Альгис сказал ей об этом своем желании. Откровенно. Даже о том, что не желает ни о чем говорить и просит ее молча следовать за ним. Потому что, вряд ли такой случай еще представится им обоим. И нужно спешить воспользоваться им.
— 0'кэй, — согласилась Джоан. — Допьем шампанское и пойдем.
— Не обижайтесь, Джоан, — неуклюже попытался Альгис смягчить свой отказ говорить, — Вы же умница. Есть в России поговорка: язык мой — враг мой. Постарайтесь понять все без слов.
— О'кэй, — повторила Джоан и сочувственно заглянула ему в глаза. — Мне от ваших слов плакать хочется. За ваши успехи, мистер Пожера. Пусть вас и впредь хранит Бог, наш литовский Бог, в этой чужой для меня и для sac тоже, стране.
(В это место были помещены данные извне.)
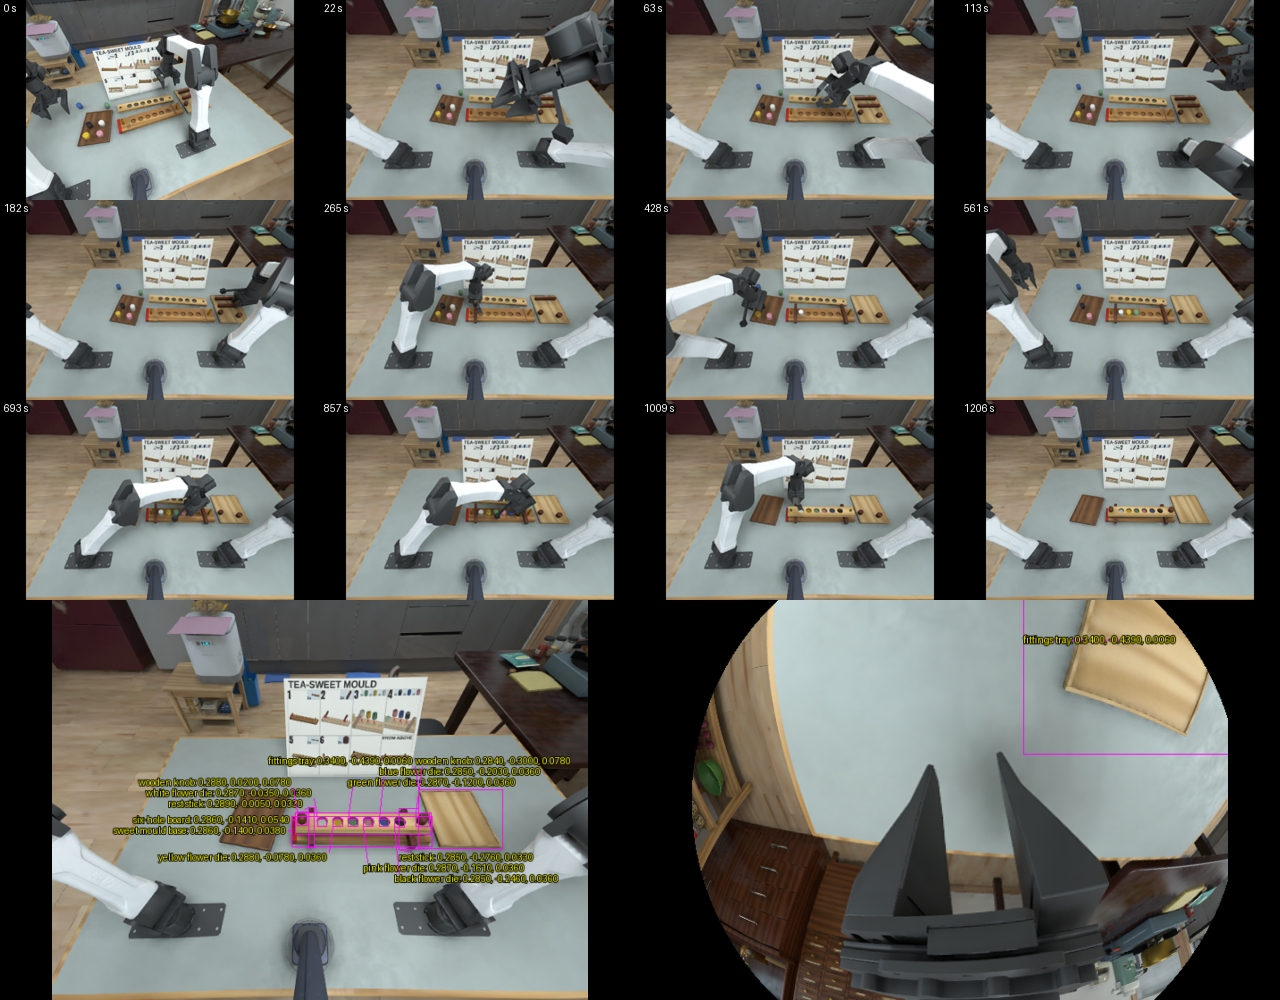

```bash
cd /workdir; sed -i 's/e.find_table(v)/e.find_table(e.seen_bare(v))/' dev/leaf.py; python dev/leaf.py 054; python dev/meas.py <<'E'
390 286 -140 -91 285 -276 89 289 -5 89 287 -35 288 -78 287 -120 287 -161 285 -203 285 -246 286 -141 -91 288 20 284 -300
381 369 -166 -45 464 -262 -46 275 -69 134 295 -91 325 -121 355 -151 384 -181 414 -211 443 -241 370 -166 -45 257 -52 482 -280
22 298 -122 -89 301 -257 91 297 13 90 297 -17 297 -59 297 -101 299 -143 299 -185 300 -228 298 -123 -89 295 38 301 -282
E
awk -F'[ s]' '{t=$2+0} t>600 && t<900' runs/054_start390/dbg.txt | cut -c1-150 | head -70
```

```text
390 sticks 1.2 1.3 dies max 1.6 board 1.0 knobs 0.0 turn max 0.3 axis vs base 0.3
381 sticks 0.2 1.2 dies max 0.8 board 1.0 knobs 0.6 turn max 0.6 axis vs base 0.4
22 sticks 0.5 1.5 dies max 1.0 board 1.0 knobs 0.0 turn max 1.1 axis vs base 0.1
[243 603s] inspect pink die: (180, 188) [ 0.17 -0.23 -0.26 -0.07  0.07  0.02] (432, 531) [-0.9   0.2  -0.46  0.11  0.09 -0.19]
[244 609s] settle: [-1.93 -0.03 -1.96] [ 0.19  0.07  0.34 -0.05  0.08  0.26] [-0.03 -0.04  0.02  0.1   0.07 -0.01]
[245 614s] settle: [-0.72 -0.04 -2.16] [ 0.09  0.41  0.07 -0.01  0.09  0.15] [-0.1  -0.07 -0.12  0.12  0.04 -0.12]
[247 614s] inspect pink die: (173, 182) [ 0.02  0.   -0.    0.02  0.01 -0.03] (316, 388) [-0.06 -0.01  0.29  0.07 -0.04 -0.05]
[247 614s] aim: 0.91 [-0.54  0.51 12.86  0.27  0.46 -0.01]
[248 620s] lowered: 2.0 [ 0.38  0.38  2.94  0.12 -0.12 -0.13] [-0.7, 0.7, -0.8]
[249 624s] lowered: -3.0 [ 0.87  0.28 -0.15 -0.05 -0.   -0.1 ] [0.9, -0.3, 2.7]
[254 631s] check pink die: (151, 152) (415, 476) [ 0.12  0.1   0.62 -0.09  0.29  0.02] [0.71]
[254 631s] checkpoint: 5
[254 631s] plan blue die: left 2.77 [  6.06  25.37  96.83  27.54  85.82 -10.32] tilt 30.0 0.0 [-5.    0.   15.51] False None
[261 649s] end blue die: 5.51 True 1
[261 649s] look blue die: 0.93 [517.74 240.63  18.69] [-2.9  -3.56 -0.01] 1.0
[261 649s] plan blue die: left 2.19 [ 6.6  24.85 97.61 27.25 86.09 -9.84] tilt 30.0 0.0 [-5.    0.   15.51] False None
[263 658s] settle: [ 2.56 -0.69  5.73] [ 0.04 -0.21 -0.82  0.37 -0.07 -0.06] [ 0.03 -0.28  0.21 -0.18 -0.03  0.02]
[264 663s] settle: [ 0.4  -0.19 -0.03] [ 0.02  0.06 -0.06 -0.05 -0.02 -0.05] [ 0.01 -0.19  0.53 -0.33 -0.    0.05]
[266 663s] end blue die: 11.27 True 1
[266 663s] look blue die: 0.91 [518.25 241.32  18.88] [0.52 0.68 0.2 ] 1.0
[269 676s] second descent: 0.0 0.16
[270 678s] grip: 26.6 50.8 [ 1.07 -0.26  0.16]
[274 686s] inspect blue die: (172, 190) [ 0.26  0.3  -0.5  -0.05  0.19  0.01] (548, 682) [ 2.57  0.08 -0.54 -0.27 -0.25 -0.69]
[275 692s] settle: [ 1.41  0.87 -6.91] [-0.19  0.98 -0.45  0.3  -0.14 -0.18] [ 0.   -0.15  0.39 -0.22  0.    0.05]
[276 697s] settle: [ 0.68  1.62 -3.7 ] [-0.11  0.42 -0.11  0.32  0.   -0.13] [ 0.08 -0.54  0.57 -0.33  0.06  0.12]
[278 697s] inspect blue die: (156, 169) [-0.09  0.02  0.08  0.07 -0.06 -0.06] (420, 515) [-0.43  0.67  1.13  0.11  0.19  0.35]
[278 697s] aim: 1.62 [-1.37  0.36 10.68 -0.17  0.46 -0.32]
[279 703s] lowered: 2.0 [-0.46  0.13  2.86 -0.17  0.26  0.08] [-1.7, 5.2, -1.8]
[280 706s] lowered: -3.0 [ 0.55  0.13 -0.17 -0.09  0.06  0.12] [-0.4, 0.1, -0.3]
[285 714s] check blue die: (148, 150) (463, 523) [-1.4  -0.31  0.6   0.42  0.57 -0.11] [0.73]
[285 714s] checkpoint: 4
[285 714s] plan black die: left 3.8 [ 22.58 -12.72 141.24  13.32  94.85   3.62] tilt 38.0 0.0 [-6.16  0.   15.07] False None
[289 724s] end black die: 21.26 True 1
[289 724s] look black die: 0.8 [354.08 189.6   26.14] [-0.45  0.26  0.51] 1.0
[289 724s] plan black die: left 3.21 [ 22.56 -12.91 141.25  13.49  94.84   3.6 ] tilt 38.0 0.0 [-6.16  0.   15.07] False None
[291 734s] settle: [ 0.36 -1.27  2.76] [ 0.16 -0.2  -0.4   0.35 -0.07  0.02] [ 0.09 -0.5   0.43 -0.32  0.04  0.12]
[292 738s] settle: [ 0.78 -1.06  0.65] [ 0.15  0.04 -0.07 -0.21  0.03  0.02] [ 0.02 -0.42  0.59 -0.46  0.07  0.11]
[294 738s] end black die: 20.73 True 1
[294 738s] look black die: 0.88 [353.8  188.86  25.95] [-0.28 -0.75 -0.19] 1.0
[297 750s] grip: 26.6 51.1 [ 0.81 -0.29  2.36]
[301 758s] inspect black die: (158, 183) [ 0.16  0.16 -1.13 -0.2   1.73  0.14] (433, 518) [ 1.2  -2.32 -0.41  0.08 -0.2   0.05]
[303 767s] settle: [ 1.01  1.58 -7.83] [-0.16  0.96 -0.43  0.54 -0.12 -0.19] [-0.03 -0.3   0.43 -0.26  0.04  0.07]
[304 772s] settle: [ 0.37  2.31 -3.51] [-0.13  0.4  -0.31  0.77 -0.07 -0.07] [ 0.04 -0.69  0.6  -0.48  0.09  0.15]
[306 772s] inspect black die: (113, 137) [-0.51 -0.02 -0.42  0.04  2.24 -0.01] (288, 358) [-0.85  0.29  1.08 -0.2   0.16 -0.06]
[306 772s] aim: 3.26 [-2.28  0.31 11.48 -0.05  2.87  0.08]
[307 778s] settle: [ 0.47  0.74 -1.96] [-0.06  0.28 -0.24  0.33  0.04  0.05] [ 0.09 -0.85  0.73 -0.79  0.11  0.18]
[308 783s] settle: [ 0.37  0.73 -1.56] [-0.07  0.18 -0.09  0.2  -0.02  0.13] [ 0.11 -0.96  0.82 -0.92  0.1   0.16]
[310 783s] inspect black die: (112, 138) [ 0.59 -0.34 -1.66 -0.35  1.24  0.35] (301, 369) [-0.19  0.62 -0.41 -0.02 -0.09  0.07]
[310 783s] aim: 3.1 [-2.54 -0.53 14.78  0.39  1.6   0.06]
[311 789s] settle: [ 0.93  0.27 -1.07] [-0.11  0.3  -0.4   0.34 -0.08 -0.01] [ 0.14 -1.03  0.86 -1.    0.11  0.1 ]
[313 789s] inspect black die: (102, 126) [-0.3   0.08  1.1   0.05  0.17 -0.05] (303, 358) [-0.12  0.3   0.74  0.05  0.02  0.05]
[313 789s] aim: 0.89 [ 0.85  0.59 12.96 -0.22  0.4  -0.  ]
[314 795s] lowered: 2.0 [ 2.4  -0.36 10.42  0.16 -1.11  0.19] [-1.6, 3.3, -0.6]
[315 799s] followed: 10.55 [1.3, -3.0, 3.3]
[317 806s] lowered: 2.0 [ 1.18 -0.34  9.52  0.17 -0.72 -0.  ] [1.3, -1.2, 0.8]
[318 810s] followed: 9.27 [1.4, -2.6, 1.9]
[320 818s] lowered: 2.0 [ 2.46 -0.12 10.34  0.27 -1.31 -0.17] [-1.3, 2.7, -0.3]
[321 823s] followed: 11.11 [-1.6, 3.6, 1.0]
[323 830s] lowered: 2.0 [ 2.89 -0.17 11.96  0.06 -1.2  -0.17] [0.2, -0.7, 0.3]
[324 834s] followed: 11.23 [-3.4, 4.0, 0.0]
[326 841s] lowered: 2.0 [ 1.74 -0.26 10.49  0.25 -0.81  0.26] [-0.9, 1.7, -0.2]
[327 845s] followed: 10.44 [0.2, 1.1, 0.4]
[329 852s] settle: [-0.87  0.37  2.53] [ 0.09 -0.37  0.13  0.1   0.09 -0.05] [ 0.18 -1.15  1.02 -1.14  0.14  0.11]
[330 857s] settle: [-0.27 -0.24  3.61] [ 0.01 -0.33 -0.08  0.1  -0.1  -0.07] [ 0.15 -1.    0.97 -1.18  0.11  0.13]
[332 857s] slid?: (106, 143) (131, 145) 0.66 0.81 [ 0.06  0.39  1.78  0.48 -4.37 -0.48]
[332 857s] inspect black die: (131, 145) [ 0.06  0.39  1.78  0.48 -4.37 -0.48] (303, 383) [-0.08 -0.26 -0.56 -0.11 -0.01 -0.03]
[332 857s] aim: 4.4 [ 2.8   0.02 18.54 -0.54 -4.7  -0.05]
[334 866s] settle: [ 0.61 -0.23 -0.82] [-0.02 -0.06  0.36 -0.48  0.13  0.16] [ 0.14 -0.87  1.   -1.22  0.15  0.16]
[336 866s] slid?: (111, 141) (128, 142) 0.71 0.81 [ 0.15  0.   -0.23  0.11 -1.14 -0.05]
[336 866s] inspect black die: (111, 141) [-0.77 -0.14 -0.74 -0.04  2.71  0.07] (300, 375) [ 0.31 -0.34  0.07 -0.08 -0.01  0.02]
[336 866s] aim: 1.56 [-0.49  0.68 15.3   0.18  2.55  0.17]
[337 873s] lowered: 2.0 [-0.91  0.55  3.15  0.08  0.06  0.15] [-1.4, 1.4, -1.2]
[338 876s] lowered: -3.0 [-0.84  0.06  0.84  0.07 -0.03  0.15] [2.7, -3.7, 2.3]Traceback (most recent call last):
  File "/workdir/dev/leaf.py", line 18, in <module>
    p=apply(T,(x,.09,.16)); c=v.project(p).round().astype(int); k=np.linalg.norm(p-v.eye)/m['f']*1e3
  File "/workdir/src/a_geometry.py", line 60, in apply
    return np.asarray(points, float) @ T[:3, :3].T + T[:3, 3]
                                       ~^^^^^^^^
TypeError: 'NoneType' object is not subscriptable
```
Альгис залпом опрокинул бокал шампанского, как водку, и от газовых пузырьков в вине у него защипало в глазах.
Поезд уже давно стоял, и в синеющих сумерках раннего зимнего вечера виднелись за окном желтые стены вокзала, пятна фонарей с радужным нимбом мороза и суетливо бегущие в разных направлениях люди, с чемоданами и узлами, подхлестываемые непонятной спешкой, будто каждый не верил, что успеет сесть в вагон и поезд непременно уйдет без него, хоть в его взопревшей липкой руке покоится билет, взятый с бою в огромной очереди у кассы на станции. Альгис искоса следил за взглядом Джоан и понимал, что она все замечает. И плохонькую одежду людей, и их загнанный вид, и эти допотопные чемоданы и узлы, какие встретишь только в России. Но ему не хотелось отвлекать ее болтовней, как он непременно сделал бы прежде, защищая честь мундира. Советского. Самого незапятнанного в мире. Нет. Пусть видит правду и делает свои выводы. Хотите; чтоб мир ничего не знал, зачем пускаете туристов? Ах, денежки, валюта. Но уж тут надо выбирать одно — хотите прибыль, тогда не румяные фасад и не прячьте свой неприглядный вид.